Inflation wurde traditionell als Bedrohung für Währungen angesehen, da sie deren Kaufkraft schmälert. Doch in einer globalisierten Welt mit gelockerten Kapitalverkehrskontrollen zeigt sich ein anderes Bild: Höhere Inflation zwingt Zentralbanken oft dazu, die Zinssätze anzuheben. Dies wiederum lockt internationale Investoren an, die nach attraktiven Anlagemöglichkeiten suchen, was die Nachfrage nach der heimischen Währung erhöht – wie im Fall des kanadischen Dollars.
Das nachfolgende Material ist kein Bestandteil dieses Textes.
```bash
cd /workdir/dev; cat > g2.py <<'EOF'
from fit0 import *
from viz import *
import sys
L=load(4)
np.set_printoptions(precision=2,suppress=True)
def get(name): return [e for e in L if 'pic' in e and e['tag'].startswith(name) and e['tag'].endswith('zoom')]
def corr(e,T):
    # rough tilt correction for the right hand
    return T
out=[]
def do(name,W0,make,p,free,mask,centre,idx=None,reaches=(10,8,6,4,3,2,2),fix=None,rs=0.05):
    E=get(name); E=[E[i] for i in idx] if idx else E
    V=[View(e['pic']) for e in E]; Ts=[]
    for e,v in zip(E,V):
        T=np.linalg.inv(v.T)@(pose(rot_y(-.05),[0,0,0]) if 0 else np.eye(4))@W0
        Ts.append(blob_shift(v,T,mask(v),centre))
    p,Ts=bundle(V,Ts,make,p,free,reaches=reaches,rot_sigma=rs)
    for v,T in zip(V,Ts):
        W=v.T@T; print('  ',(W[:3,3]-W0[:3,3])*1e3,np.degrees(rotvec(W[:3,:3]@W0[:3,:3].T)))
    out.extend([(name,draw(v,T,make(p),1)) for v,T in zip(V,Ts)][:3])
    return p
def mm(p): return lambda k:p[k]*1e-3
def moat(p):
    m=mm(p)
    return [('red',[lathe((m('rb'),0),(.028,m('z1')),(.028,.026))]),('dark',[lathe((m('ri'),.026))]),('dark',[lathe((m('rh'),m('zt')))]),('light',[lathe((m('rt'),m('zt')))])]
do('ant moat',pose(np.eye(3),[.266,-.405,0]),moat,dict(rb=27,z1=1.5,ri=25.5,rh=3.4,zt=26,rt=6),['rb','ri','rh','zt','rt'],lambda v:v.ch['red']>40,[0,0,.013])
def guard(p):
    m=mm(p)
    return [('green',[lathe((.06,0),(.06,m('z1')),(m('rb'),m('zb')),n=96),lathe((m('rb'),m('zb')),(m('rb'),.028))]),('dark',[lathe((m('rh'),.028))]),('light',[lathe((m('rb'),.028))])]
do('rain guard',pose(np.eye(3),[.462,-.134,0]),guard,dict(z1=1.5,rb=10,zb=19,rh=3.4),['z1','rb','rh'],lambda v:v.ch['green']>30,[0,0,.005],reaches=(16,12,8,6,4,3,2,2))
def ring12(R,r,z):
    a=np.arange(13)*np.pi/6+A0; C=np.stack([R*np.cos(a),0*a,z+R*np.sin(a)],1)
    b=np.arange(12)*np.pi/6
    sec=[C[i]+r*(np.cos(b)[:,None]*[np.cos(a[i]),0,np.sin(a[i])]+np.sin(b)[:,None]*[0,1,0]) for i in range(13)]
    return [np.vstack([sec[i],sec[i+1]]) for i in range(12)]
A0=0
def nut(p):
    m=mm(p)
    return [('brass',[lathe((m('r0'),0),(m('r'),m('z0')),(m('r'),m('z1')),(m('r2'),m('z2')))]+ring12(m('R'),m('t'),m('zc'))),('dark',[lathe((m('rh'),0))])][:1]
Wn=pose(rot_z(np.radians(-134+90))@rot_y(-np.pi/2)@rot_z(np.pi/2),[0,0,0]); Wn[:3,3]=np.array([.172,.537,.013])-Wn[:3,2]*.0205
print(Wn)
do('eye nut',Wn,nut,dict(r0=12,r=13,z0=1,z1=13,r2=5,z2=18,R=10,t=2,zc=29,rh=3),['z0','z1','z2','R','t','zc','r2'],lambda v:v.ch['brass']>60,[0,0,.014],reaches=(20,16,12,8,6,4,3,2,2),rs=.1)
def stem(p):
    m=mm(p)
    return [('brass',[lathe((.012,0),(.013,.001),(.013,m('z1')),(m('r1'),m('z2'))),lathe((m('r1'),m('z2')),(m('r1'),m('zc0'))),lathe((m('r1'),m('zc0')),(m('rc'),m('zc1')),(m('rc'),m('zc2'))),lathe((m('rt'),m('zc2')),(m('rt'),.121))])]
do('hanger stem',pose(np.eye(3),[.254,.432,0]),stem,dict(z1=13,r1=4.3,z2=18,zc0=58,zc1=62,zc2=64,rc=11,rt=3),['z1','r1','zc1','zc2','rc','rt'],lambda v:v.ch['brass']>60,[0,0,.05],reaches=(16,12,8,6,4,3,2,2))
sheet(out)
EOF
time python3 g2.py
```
Makroökonomische Datenveröffentlichungen dienen als Barometer für die wirtschaftliche Gesundheit und können den kanadischen Dollar spürbar beeinflussen. Indikatoren wie das Bruttoinlandsprodukt (BIP), die Einkaufsmanagerindizes (PMI) für das verarbeitende Gewerbe und den Dienstleistungssektor, Beschäftigungszahlen sowie Konsumentenstimmungsumfragen spielen hierbei eine zentrale Rolle. Eine robuste wirtschaftliche Lage stärkt den kanadischen Dollar. Sie lockt nicht nur vermehrt ausländische Investitionen an, sondern könnte die Bank of Canada dazu veranlassen, die Zinsen anzuheben, was den CAD weiter stützt. Schwache Wirtschaftsdaten hingegen dürften zu einer Abwertung der Währung führen.